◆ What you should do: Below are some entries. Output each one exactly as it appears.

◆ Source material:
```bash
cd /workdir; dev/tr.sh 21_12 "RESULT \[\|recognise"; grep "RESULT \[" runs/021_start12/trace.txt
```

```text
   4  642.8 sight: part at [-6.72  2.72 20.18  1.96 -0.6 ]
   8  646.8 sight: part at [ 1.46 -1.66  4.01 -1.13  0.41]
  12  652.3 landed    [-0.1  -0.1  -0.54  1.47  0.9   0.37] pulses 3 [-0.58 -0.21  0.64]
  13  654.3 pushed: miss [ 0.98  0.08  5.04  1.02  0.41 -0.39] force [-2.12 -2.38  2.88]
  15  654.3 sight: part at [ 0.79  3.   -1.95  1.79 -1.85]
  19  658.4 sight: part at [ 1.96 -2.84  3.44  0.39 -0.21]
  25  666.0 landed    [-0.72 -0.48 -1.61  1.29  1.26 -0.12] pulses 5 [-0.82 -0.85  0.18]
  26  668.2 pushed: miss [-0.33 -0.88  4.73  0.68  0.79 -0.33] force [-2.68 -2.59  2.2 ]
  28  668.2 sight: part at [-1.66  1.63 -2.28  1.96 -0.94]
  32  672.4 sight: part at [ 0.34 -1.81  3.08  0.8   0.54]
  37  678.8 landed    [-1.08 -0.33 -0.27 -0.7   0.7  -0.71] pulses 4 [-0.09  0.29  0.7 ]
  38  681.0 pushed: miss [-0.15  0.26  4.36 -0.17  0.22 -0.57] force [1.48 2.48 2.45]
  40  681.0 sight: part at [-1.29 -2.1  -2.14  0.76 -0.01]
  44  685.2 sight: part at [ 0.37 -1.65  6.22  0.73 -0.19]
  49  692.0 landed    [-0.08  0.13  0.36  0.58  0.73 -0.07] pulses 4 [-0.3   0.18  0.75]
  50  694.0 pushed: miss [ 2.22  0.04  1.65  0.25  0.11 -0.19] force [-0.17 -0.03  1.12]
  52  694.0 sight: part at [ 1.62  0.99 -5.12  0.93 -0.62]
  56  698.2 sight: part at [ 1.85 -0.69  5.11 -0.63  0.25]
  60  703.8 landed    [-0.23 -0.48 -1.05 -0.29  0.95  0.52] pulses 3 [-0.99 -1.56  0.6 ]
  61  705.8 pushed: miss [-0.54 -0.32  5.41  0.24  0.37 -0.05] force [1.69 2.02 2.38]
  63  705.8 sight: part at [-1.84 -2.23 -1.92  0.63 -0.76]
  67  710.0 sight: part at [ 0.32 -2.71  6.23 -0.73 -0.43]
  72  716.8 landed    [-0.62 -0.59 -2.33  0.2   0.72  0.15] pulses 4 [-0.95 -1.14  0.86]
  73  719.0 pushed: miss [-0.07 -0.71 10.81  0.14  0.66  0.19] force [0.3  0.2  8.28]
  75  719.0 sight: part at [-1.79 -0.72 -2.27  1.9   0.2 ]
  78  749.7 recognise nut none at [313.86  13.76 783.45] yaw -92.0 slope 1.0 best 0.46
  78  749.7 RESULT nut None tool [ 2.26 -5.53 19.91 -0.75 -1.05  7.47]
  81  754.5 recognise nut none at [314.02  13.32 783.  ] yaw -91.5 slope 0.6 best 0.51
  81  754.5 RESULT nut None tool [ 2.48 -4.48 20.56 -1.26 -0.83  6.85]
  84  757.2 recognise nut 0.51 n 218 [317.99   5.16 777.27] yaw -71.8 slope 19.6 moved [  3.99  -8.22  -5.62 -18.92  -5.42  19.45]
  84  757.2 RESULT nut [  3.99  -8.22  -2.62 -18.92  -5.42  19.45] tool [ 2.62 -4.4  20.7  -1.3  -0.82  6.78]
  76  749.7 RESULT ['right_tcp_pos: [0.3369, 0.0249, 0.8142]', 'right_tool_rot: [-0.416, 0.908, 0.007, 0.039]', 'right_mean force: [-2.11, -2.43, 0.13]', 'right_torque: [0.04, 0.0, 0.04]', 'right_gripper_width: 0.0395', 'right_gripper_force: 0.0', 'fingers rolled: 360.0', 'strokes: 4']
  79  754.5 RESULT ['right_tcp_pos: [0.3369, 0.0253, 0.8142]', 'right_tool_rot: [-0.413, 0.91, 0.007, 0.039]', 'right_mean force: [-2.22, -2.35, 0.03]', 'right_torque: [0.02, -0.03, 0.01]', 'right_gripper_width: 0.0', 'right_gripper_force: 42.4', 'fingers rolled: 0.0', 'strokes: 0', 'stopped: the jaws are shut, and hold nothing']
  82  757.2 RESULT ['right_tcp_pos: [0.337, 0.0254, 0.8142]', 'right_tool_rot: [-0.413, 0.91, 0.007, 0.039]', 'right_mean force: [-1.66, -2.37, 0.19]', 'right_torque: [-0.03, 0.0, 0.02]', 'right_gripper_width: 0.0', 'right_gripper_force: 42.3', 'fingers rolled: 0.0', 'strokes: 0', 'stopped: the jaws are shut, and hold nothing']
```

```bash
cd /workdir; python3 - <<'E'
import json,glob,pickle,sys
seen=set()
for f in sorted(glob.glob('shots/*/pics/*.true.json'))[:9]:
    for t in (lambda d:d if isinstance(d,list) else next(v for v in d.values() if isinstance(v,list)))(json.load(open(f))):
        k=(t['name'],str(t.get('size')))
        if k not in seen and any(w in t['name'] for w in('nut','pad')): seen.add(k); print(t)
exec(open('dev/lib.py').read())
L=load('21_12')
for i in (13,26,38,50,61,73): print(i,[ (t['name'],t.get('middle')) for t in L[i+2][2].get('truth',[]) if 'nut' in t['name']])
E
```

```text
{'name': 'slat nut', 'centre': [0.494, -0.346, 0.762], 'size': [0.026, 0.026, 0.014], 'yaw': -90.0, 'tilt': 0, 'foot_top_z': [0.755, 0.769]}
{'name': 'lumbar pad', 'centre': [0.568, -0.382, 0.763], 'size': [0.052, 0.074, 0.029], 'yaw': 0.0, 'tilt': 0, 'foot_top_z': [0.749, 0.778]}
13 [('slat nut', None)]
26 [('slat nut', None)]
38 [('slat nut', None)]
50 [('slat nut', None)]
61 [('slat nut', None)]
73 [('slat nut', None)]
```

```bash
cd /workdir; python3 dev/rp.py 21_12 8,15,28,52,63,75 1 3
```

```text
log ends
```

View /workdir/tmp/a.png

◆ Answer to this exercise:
```bash
cd /workdir; dev/tr.sh 21_12 "RESULT \[\|recognise"; grep "RESULT \[" runs/021_start12/trace.txt
```

```text
   4  642.8 sight: part at [-6.72  2.72 20.18  1.96 -0.6 ]
   8  646.8 sight: part at [ 1.46 -1.66  4.01 -1.13  0.41]
  12  652.3 landed    [-0.1  -0.1  -0.54  1.47  0.9   0.37] pulses 3 [-0.58 -0.21  0.64]
  13  654.3 pushed: miss [ 0.98  0.08  5.04  1.02  0.41 -0.39] force [-2.12 -2.38  2.88]
  15  654.3 sight: part at [ 0.79  3.   -1.95  1.79 -1.85]
  19  658.4 sight: part at [ 1.96 -2.84  3.44  0.39 -0.21]
  25  666.0 landed    [-0.72 -0.48 -1.61  1.29  1.26 -0.12] pulses 5 [-0.82 -0.85  0.18]
  26  668.2 pushed: miss [-0.33 -0.88  4.73  0.68  0.79 -0.33] force [-2.68 -2.59  2.2 ]
  28  668.2 sight: part at [-1.66  1.63 -2.28  1.96 -0.94]
  32  672.4 sight: part at [ 0.34 -1.81  3.08  0.8   0.54]
  37  678.8 landed    [-1.08 -0.33 -0.27 -0.7   0.7  -0.71] pulses 4 [-0.09  0.29  0.7 ]
  38  681.0 pushed: miss [-0.15  0.26  4.36 -0.17  0.22 -0.57] force [1.48 2.48 2.45]
  40  681.0 sight: part at [-1.29 -2.1  -2.14  0.76 -0.01]
  44  685.2 sight: part at [ 0.37 -1.65  6.22  0.73 -0.19]
  49  692.0 landed    [-0.08  0.13  0.36  0.58  0.73 -0.07] pulses 4 [-0.3   0.18  0.75]
  50  694.0 pushed: miss [ 2.22  0.04  1.65  0.25  0.11 -0.19] force [-0.17 -0.03  1.12]
  52  694.0 sight: part at [ 1.62  0.99 -5.12  0.93 -0.62]
  56  698.2 sight: part at [ 1.85 -0.69  5.11 -0.63  0.25]
  60  703.8 landed    [-0.23 -0.48 -1.05 -0.29  0.95  0.52] pulses 3 [-0.99 -1.56  0.6 ]
  61  705.8 pushed: miss [-0.54 -0.32  5.41  0.24  0.37 -0.05] force [1.69 2.02 2.38]
  63  705.8 sight: part at [-1.84 -2.23 -1.92  0.63 -0.76]
  67  710.0 sight: part at [ 0.32 -2.71  6.23 -0.73 -0.43]
  72  716.8 landed    [-0.62 -0.59 -2.33  0.2   0.72  0.15] pulses 4 [-0.95 -1.14  0.86]
  73  719.0 pushed: miss [-0.07 -0.71 10.81  0.14  0.66  0.19] force [0.3  0.2  8.28]
  75  719.0 sight: part at [-1.79 -0.72 -2.27  1.9   0.2 ]
  78  749.7 recognise nut none at [313.86  13.76 783.45] yaw -92.0 slope 1.0 best 0.46
  78  749.7 RESULT nut None tool [ 2.26 -5.53 19.91 -0.75 -1.05  7.47]
  81  754.5 recognise nut none at [314.02  13.32 783.  ] yaw -91.5 slope 0.6 best 0.51
  81  754.5 RESULT nut None tool [ 2.48 -4.48 20.56 -1.26 -0.83  6.85]
  84  757.2 recognise nut 0.51 n 218 [317.99   5.16 777.27] yaw -71.8 slope 19.6 moved [  3.99  -8.22  -5.62 -18.92  -5.42  19.45]
  84  757.2 RESULT nut [  3.99  -8.22  -2.62 -18.92  -5.42  19.45] tool [ 2.62 -4.4  20.7  -1.3  -0.82  6.78]
  76  749.7 RESULT ['right_tcp_pos: [0.3369, 0.0249, 0.8142]', 'right_tool_rot: [-0.416, 0.908, 0.007, 0.039]', 'right_mean force: [-2.11, -2.43, 0.13]', 'right_torque: [0.04, 0.0, 0.04]', 'right_gripper_width: 0.0395', 'right_gripper_force: 0.0', 'fingers rolled: 360.0', 'strokes: 4']
  79  754.5 RESULT ['right_tcp_pos: [0.3369, 0.0253, 0.8142]', 'right_tool_rot: [-0.413, 0.91, 0.007, 0.039]', 'right_mean force: [-2.22, -2.35, 0.03]', 'right_torque: [0.02, -0.03, 0.01]', 'right_gripper_width: 0.0', 'right_gripper_force: 42.4', 'fingers rolled: 0.0', 'strokes: 0', 'stopped: the jaws are shut, and hold nothing']
  82  757.2 RESULT ['right_tcp_pos: [0.337, 0.0254, 0.8142]', 'right_tool_rot: [-0.413, 0.91, 0.007, 0.039]', 'right_mean force: [-1.66, -2.37, 0.19]', 'right_torque: [-0.03, 0.0, 0.02]', 'right_gripper_width: 0.0', 'right_gripper_force: 42.3', 'fingers rolled: 0.0', 'strokes: 0', 'stopped: the jaws are shut, and hold nothing']
```

```bash
cd /workdir; python3 - <<'E'
import json,glob,pickle,sys
seen=set()
for f in sorted(glob.glob('shots/*/pics/*.true.json'))[:9]:
    for t in (lambda d:d if isinstance(d,list) else next(v for v in d.values() if isinstance(v,list)))(json.load(open(f))):
        k=(t['name'],str(t.get('size')))
        if k not in seen and any(w in t['name'] for w in('nut','pad')): seen.add(k); print(t)
exec(open('dev/lib.py').read())
L=load('21_12')
for i in (13,26,38,50,61,73): print(i,[ (t['name'],t.get('middle')) for t in L[i+2][2].get('truth',[]) if 'nut' in t['name']])
E
```

```text
{'name': 'slat nut', 'centre': [0.494, -0.346, 0.762], 'size': [0.026, 0.026, 0.014], 'yaw': -90.0, 'tilt': 0, 'foot_top_z': [0.755, 0.769]}
{'name': 'lumbar pad', 'centre': [0.568, -0.382, 0.763], 'size': [0.052, 0.074, 0.029], 'yaw': 0.0, 'tilt': 0, 'foot_top_z': [0.749, 0.778]}
13 [('slat nut', None)]
26 [('slat nut', None)]
38 [('slat nut', None)]
50 [('slat nut', None)]
61 [('slat nut', None)]
73 [('slat nut', None)]
```

```bash
cd /workdir; python3 dev/rp.py 21_12 8,15,28,52,63,75 1 3
```

```text
log ends
```

View /workdir/tmp/a.png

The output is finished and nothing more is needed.